Herne. Der Ärger um die Testpflicht für Schüler wächst. Die Schulpflegschaft der Herner Südschule fährt schweres Geschütz gegen Ministerin Gebauer auf.
Bereits vor der Osterferien hatte es von Eltern und Lehrern viel Kritik an der Testpraxis in den Schulen gegeben. Nun hat die Schulpflegschaft der Grundschule Südschule schweres Geschütz gegen NRW-Schulministerin Yvonne Gebauer (FDP) aufgefahren.

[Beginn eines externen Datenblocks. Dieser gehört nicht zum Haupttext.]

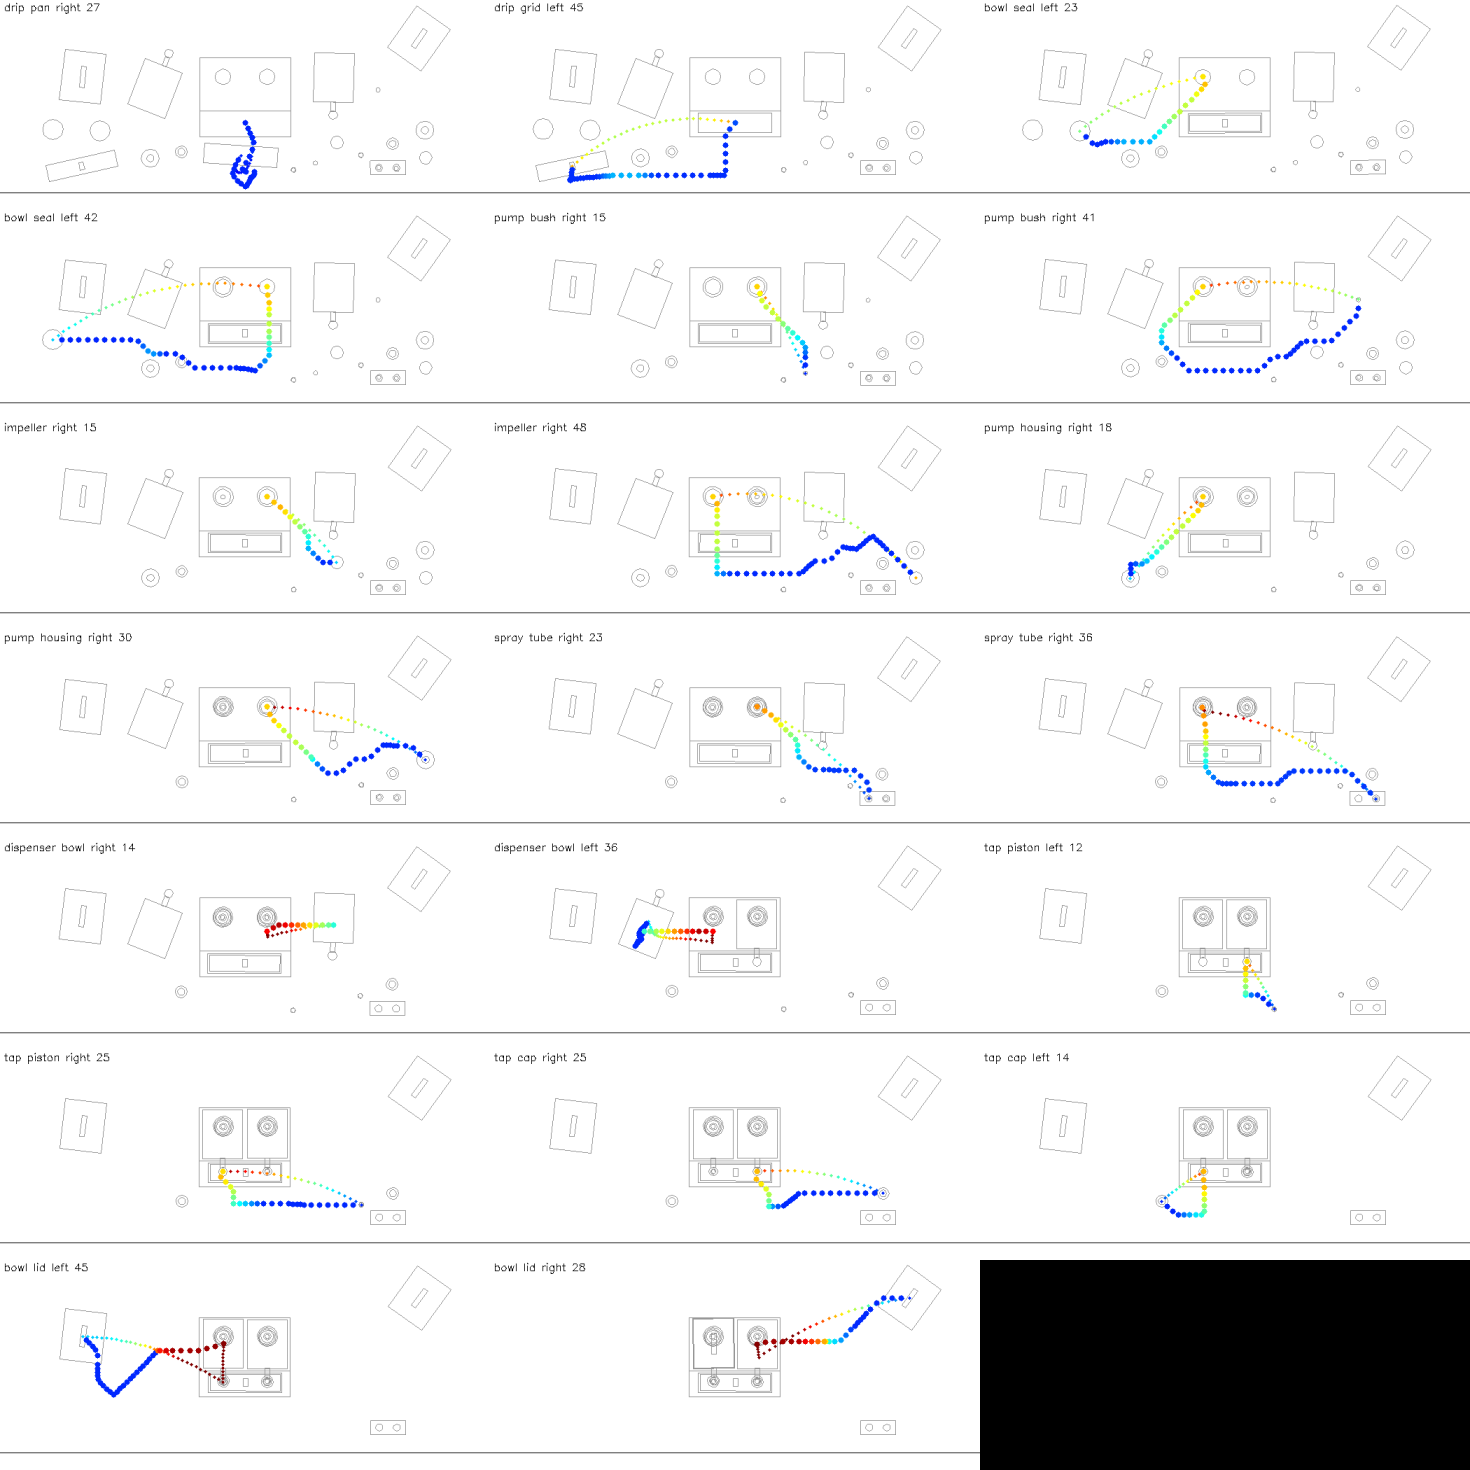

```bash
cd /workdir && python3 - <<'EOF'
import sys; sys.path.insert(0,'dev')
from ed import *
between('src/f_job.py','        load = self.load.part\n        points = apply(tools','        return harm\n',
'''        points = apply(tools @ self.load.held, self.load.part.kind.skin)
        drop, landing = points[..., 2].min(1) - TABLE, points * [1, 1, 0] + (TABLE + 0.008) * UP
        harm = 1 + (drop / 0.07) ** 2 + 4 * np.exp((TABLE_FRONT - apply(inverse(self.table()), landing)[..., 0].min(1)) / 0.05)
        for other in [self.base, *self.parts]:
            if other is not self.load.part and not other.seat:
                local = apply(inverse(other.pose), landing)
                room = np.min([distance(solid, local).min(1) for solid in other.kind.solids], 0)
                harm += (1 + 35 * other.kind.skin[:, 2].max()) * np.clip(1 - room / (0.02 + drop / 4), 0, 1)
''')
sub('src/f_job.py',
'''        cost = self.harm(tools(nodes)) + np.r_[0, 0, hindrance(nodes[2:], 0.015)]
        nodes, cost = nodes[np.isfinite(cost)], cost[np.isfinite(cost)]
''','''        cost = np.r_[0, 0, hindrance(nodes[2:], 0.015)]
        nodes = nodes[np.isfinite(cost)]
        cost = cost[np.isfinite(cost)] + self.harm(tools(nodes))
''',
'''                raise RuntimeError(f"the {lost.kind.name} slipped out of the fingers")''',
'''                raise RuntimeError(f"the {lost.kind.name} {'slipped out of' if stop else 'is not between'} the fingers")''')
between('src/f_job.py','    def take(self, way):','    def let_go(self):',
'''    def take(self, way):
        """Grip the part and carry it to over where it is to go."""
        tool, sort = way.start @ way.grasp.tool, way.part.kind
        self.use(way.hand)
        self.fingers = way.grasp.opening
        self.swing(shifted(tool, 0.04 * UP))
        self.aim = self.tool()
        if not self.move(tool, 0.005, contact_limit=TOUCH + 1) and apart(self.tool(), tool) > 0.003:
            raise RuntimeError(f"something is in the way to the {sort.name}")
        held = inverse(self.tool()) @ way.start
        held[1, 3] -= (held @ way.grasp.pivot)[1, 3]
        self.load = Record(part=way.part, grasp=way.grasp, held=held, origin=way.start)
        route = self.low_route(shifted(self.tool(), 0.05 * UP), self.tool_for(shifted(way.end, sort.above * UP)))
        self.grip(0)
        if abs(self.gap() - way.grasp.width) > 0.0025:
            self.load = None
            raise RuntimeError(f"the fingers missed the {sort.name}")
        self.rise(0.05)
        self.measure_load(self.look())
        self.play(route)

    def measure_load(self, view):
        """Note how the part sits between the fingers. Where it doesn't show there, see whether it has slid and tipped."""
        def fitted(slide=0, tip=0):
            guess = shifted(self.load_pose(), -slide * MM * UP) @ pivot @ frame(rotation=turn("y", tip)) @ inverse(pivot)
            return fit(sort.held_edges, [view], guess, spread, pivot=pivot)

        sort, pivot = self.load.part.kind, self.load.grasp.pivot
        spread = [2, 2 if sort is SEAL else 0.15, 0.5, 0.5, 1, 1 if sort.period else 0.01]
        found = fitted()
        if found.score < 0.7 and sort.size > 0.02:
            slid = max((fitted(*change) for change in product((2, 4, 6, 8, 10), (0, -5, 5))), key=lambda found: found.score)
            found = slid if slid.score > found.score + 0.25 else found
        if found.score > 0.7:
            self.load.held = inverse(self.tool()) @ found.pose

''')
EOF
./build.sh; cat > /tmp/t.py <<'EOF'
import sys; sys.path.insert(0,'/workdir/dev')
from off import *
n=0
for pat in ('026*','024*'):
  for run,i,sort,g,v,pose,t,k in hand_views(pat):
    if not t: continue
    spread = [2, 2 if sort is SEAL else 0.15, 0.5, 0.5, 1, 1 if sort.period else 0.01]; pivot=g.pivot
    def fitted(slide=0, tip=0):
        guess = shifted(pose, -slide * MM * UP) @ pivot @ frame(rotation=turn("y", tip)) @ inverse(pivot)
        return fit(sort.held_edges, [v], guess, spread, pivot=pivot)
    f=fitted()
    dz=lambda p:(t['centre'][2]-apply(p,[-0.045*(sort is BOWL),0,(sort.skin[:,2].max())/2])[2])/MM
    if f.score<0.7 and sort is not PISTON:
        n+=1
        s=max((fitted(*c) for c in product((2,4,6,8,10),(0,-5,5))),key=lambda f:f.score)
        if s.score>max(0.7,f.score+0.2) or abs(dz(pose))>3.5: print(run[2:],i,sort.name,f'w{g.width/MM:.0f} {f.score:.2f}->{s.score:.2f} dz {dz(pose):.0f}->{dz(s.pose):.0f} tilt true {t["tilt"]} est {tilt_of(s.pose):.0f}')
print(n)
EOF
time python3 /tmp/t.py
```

Die Schulpflegschaft habe bei der Staatsanwaltschaft in Düsseldorf Strafantrag gegen die Ministerin und gegen ihren Staatssekretär Mathias Richter gestellt. Der Antrag richtet sich unter anderem gegen die Tatsache, dass die Testpflicht mit einer sogenannten Schulmail angeordnet worden war, bevor es einen Beschluss der Landesregierung oder eine Verordnung dazu gab. Das sagte der Vorsitzende der Schulpflegschaftsvorsitzende Holger Kück im Gespräch mit der Herner WAZ-Redaktion. Die Staatsanwaltschaft soll prüfen, ob die Ministerin wegen der Testpflicht belangt werden können - oder auch nicht. Kück: „Dann haben wir eine juristische Klarheit.“
Pflegschaft: Ministerium gefährdet körperliche und psychische Gesundheit der Kinder
Worum es der Schulpflegschaft geht, steht in einem Brief, den sie vor einigen Tagen ans Schulministerium geschickt hat: In dem Brief bezieht sich die Schulpflegschaft auf die Schulmail vom 8. April, in der es unter anderem heißt: „Der Besuch der Schule wird damit an die Voraussetzung geknüpft, an wöchentlich zwei Coronaselbsttests teilgenommen zu haben und ein negatives Testergebnis vorweisen zu können. Die Pflicht zur Durchführung der Selbsttests wird für die Schülerinnen und Schüler in der Schule erfüllt. Alternativ ist möglich, die negative Testung durch eine Teststelle nachzuweisen (Bürgertest), die höchstens 48 Stunden zurückliegt. Schülerinnen und Schüler, die der Testpflicht nicht nachkommen, können nicht am Präsenzunterricht teilnehmen.“
Damit, so schreibt die Schulpflegschaft unter anderem in dem Brief, gefährde das Ministerium „die körperliche und psychische Gesundheit unserer Kinder“. Sechs- bis zehnjährige Kinder könnten Tests nicht eigenverantwortlich vornehmen, Körperschäden durch falsch ausgeführte Tests seien nicht auszuschließen. Das engagierte Lehrpersonal sei ebenfalls nicht befähigt, die Tests durchzuführen, auch seien Haftungsfolgen im Falle eines Schadens ungeklärt.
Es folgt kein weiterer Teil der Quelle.